2010-01-13 Thread David Wierbowski

Section 4 of IKEv2bis (and RFC 4306) states:

   IKEv2 is designed to permit minimal implementations that can
   interoperate with all compliant implementations.  There are a series
   of optional features that can easily be ignored by a particular
   implementation if it does not support that feature.  Those features
   include:

   o  Ability to negotiate SAs through a NAT and tunnel the resulting
  ESP SA over UDP.

   o  Ability to request (and respond to a request for) a temporary IP
  address on the remote end of a tunnel.

A little further down Section 4 also states:

   Implementations are not required to support requesting temporary IP
   addresses or responding to such requests.

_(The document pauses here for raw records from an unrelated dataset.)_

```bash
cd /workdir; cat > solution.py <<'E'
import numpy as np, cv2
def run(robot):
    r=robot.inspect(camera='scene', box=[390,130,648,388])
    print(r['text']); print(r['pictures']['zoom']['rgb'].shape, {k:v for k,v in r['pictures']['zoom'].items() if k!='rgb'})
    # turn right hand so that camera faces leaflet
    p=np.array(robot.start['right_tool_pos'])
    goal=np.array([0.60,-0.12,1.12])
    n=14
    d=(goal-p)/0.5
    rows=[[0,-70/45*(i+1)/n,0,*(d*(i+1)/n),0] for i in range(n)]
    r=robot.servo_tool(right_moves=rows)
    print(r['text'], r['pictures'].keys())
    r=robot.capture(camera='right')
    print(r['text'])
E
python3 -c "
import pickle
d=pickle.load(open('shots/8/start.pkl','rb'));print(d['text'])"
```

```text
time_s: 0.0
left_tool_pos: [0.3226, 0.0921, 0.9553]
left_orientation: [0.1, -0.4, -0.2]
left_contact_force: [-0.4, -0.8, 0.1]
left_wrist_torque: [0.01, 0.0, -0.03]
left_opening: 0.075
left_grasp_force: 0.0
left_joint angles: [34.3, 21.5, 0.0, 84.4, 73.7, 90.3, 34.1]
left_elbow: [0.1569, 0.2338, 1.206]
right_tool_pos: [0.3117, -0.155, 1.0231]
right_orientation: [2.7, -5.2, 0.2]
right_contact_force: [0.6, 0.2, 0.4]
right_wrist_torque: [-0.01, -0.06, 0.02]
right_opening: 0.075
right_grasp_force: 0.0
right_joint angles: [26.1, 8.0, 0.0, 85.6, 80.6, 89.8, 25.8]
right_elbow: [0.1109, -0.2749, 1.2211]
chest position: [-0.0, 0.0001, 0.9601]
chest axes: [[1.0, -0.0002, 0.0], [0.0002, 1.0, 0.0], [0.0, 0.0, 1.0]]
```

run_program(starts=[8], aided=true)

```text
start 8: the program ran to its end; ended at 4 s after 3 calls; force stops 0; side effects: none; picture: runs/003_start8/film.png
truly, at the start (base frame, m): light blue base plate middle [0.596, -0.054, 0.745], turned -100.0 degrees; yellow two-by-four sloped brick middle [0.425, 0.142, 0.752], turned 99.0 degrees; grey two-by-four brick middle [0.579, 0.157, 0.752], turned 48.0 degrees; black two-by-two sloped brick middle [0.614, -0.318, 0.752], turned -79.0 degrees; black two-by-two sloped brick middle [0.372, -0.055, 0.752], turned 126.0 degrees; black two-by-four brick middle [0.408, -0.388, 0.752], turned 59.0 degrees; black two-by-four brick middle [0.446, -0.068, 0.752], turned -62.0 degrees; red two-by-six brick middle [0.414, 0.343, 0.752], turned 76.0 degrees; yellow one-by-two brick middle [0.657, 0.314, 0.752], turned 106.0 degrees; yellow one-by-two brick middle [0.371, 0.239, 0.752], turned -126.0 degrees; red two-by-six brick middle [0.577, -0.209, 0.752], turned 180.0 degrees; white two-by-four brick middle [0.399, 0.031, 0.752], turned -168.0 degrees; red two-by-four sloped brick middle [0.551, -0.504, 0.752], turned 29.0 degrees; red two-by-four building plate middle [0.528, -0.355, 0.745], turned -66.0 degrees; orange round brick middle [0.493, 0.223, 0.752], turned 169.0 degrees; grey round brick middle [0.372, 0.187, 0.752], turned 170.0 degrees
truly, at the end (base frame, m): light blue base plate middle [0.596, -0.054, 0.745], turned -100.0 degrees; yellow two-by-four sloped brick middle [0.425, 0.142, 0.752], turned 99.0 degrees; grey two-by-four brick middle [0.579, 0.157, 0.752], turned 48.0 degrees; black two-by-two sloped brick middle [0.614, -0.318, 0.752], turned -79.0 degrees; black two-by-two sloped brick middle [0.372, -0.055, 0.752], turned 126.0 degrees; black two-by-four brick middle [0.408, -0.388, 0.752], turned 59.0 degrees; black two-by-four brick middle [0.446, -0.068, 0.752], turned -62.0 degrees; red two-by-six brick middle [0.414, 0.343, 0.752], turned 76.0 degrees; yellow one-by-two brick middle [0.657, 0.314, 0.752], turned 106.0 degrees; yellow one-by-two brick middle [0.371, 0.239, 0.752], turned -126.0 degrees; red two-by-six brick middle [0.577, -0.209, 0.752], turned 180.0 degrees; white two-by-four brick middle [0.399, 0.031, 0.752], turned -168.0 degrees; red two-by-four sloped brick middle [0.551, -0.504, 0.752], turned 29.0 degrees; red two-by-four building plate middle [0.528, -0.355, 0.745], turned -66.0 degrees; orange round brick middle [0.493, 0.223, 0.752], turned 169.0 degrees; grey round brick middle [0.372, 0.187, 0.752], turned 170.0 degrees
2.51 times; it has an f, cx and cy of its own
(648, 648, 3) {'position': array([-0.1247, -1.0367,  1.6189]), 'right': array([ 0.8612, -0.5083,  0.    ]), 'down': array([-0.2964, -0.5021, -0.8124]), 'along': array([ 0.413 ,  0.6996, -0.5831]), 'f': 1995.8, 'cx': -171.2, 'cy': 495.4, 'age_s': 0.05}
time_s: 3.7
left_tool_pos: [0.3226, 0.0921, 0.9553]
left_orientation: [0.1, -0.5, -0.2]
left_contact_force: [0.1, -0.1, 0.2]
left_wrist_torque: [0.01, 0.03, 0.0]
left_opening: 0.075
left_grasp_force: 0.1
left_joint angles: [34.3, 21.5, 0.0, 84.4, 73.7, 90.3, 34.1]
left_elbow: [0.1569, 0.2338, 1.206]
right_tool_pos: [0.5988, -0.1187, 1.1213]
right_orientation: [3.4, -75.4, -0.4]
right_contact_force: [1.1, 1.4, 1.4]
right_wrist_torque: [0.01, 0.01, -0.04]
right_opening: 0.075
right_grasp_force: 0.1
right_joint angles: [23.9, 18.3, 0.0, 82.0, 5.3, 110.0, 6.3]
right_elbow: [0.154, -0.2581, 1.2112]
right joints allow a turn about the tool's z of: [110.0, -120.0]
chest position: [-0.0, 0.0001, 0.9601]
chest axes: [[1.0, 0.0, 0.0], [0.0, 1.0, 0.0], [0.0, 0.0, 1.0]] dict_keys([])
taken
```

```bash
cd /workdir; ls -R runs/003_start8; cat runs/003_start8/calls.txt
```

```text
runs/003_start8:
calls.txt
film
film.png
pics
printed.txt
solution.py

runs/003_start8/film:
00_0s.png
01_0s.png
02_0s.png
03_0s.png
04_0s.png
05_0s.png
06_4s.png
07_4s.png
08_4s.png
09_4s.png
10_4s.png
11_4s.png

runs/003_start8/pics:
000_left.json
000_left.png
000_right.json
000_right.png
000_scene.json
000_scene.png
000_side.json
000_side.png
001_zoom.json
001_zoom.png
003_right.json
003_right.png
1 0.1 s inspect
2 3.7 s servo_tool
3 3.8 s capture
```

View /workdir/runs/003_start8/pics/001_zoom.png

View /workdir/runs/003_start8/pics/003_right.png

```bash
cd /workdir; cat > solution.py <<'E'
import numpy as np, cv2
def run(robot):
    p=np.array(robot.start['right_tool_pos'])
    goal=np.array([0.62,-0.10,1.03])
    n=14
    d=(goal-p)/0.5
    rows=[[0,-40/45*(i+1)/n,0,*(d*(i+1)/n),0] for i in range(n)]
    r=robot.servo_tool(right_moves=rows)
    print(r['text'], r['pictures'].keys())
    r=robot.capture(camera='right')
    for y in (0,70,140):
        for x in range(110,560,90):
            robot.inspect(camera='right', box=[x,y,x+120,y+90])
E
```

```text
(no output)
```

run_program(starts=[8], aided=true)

Finally Section 4 also states:

   A minimal IPv4 responder implementation will ignore the contents of
   the CP payload except to determine that it includes an
   INTERNAL_IP4_ADDRESS attribute and will respond with the address and
   other related attributes regardless of whether the initiator
   requested them.

   A minimal IPv4 initiator will generate a CP payload containing only
   an INTERNAL_IP4_ADDRESS attribute and will parse the response
   ignoring attributes it does not know how to use.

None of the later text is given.